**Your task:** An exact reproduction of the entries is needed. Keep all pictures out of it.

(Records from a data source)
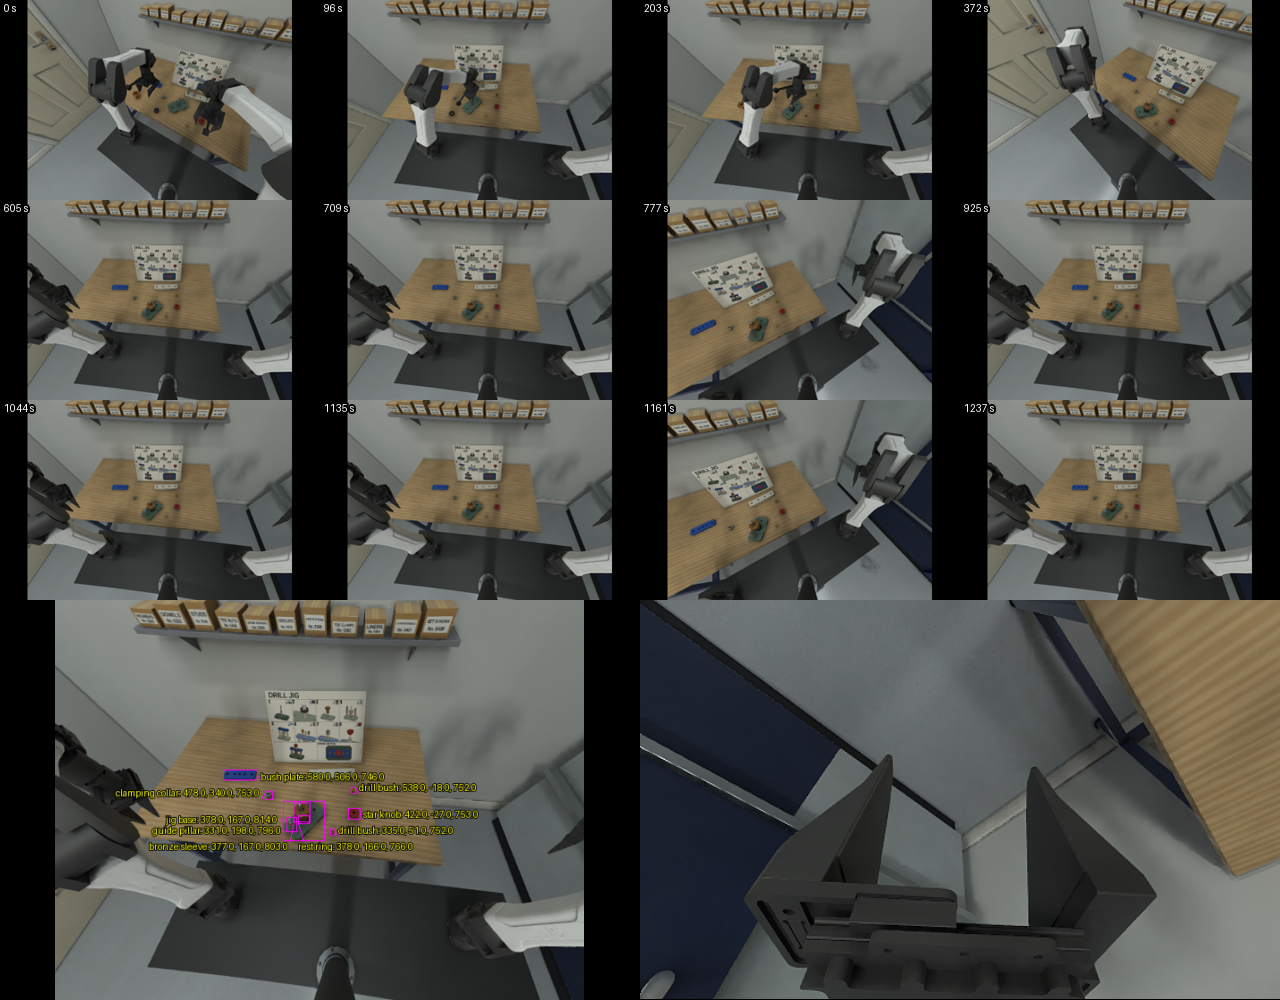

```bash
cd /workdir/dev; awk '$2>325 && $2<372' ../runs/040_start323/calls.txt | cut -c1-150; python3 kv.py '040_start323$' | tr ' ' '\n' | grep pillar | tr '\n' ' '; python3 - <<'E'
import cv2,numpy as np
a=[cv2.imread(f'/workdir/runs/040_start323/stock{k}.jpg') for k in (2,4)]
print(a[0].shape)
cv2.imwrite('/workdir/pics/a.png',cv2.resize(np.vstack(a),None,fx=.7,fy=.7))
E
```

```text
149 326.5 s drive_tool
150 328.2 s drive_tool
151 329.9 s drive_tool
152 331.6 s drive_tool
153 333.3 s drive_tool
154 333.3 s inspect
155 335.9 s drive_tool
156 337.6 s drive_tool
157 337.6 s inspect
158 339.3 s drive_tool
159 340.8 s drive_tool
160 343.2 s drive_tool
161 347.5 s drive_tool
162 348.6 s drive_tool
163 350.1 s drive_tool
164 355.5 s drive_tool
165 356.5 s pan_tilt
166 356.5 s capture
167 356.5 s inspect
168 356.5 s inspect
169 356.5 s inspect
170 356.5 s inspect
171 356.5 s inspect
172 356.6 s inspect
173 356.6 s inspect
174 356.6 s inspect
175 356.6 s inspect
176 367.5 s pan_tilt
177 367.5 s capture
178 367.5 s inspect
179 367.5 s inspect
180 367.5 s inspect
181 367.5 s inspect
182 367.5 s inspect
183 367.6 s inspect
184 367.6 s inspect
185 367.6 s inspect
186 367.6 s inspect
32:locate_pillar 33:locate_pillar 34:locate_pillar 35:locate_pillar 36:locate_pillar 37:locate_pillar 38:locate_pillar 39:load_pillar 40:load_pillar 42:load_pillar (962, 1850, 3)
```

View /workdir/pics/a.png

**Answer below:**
```bash
cd /workdir/dev; awk '$2>325 && $2<372' ../runs/040_start323/calls.txt | cut -c1-150; python3 kv.py '040_start323$' | tr ' ' '\n' | grep pillar | tr '\n' ' '; python3 - <<'E'
import cv2,numpy as np
a=[cv2.imread(f'/workdir/runs/040_start323/stock{k}.jpg') for k in (2,4)]
print(a[0].shape)
cv2.imwrite('/workdir/pics/a.png',cv2.resize(np.vstack(a),None,fx=.7,fy=.7))
E
```

```text
149 326.5 s drive_tool
150 328.2 s drive_tool
151 329.9 s drive_tool
152 331.6 s drive_tool
153 333.3 s drive_tool
154 333.3 s inspect
155 335.9 s drive_tool
156 337.6 s drive_tool
157 337.6 s inspect
158 339.3 s drive_tool
159 340.8 s drive_tool
160 343.2 s drive_tool
161 347.5 s drive_tool
162 348.6 s drive_tool
163 350.1 s drive_tool
164 355.5 s drive_tool
165 356.5 s pan_tilt
166 356.5 s capture
167 356.5 s inspect
168 356.5 s inspect
169 356.5 s inspect
170 356.5 s inspect
171 356.5 s inspect
172 356.6 s inspect
173 356.6 s inspect
174 356.6 s inspect
175 356.6 s inspect
176 367.5 s pan_tilt
177 367.5 s capture
178 367.5 s inspect
179 367.5 s inspect
180 367.5 s inspect
181 367.5 s inspect
182 367.5 s inspect
183 367.6 s inspect
184 367.6 s inspect
185 367.6 s inspect
186 367.6 s inspect
32:locate_pillar 33:locate_pillar 34:locate_pillar 35:locate_pillar 36:locate_pillar 37:locate_pillar 38:locate_pillar 39:load_pillar 40:load_pillar 42:load_pillar (962, 1850, 3)
```

View /workdir/pics/a.png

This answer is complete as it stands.